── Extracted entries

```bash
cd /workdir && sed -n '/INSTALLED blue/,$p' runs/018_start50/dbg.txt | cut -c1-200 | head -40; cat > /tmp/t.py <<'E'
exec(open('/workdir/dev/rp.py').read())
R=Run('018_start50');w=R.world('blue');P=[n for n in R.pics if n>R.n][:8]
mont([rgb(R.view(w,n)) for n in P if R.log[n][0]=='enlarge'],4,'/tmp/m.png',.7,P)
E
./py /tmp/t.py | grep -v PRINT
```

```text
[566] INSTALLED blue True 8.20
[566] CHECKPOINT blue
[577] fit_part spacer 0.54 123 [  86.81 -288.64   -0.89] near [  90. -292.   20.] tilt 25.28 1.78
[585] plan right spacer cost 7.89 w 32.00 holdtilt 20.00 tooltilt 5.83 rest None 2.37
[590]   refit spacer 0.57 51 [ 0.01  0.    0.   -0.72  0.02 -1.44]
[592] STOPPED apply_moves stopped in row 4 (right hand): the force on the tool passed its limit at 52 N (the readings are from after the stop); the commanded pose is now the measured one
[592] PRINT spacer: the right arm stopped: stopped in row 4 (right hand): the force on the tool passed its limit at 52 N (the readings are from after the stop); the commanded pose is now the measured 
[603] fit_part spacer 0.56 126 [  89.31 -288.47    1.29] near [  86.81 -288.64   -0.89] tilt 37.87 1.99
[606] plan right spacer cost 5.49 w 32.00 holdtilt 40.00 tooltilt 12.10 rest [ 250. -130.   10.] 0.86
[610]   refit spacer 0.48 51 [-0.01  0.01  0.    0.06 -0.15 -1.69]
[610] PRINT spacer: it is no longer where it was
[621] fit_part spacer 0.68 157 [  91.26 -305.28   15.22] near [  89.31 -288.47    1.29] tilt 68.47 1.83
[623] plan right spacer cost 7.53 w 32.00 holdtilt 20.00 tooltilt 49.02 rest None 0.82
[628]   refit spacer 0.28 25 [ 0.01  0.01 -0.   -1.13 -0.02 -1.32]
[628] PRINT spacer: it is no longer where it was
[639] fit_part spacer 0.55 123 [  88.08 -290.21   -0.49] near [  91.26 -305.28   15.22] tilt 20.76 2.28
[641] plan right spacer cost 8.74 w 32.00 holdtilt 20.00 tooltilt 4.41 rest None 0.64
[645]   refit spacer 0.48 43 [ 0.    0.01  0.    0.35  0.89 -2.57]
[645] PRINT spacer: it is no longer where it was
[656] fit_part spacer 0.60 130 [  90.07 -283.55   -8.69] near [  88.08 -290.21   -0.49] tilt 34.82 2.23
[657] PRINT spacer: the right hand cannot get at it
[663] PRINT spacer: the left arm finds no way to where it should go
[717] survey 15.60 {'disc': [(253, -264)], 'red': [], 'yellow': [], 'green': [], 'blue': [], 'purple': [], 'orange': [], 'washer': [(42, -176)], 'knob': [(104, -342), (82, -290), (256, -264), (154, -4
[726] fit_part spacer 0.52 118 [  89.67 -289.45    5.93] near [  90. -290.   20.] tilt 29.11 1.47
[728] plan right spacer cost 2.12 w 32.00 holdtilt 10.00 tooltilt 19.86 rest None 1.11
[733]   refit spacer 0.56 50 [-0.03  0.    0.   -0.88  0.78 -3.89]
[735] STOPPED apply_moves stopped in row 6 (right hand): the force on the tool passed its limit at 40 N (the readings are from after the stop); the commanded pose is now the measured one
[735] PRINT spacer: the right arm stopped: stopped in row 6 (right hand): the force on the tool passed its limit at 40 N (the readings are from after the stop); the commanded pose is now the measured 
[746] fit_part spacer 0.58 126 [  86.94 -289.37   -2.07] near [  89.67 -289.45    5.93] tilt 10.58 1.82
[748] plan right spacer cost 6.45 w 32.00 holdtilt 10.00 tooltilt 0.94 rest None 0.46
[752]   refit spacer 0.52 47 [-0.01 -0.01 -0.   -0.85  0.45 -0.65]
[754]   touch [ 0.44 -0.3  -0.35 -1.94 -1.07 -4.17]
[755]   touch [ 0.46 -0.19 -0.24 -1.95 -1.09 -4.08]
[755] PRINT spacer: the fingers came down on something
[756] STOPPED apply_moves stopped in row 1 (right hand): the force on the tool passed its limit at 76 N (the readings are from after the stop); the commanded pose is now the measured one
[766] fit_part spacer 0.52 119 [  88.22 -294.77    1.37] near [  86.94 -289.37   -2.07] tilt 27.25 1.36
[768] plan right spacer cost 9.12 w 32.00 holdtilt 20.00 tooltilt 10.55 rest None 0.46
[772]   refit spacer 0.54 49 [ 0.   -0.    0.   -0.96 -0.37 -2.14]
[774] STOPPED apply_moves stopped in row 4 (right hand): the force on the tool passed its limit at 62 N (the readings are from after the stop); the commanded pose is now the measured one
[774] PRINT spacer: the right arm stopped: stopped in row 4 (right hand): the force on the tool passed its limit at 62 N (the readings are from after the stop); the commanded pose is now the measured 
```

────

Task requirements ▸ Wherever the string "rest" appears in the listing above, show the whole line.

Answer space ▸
[585] plan right spacer cost 7.89 w 32.00 holdtilt 20.00 tooltilt 5.83 rest None 2.37
[606] plan right spacer cost 5.49 w 32.00 holdtilt 40.00 tooltilt 12.10 rest [ 250. -130.   10.] 0.86
[623] plan right spacer cost 7.53 w 32.00 holdtilt 20.00 tooltilt 49.02 rest None 0.82
[641] plan right spacer cost 8.74 w 32.00 holdtilt 20.00 tooltilt 4.41 rest None 0.64
[728] plan right spacer cost 2.12 w 32.00 holdtilt 10.00 tooltilt 19.86 rest None 1.11
[748] plan right spacer cost 6.45 w 32.00 holdtilt 10.00 tooltilt 0.94 rest None 0.46
[768] plan right spacer cost 9.12 w 32.00 holdtilt 20.00 tooltilt 10.55 rest None 0.46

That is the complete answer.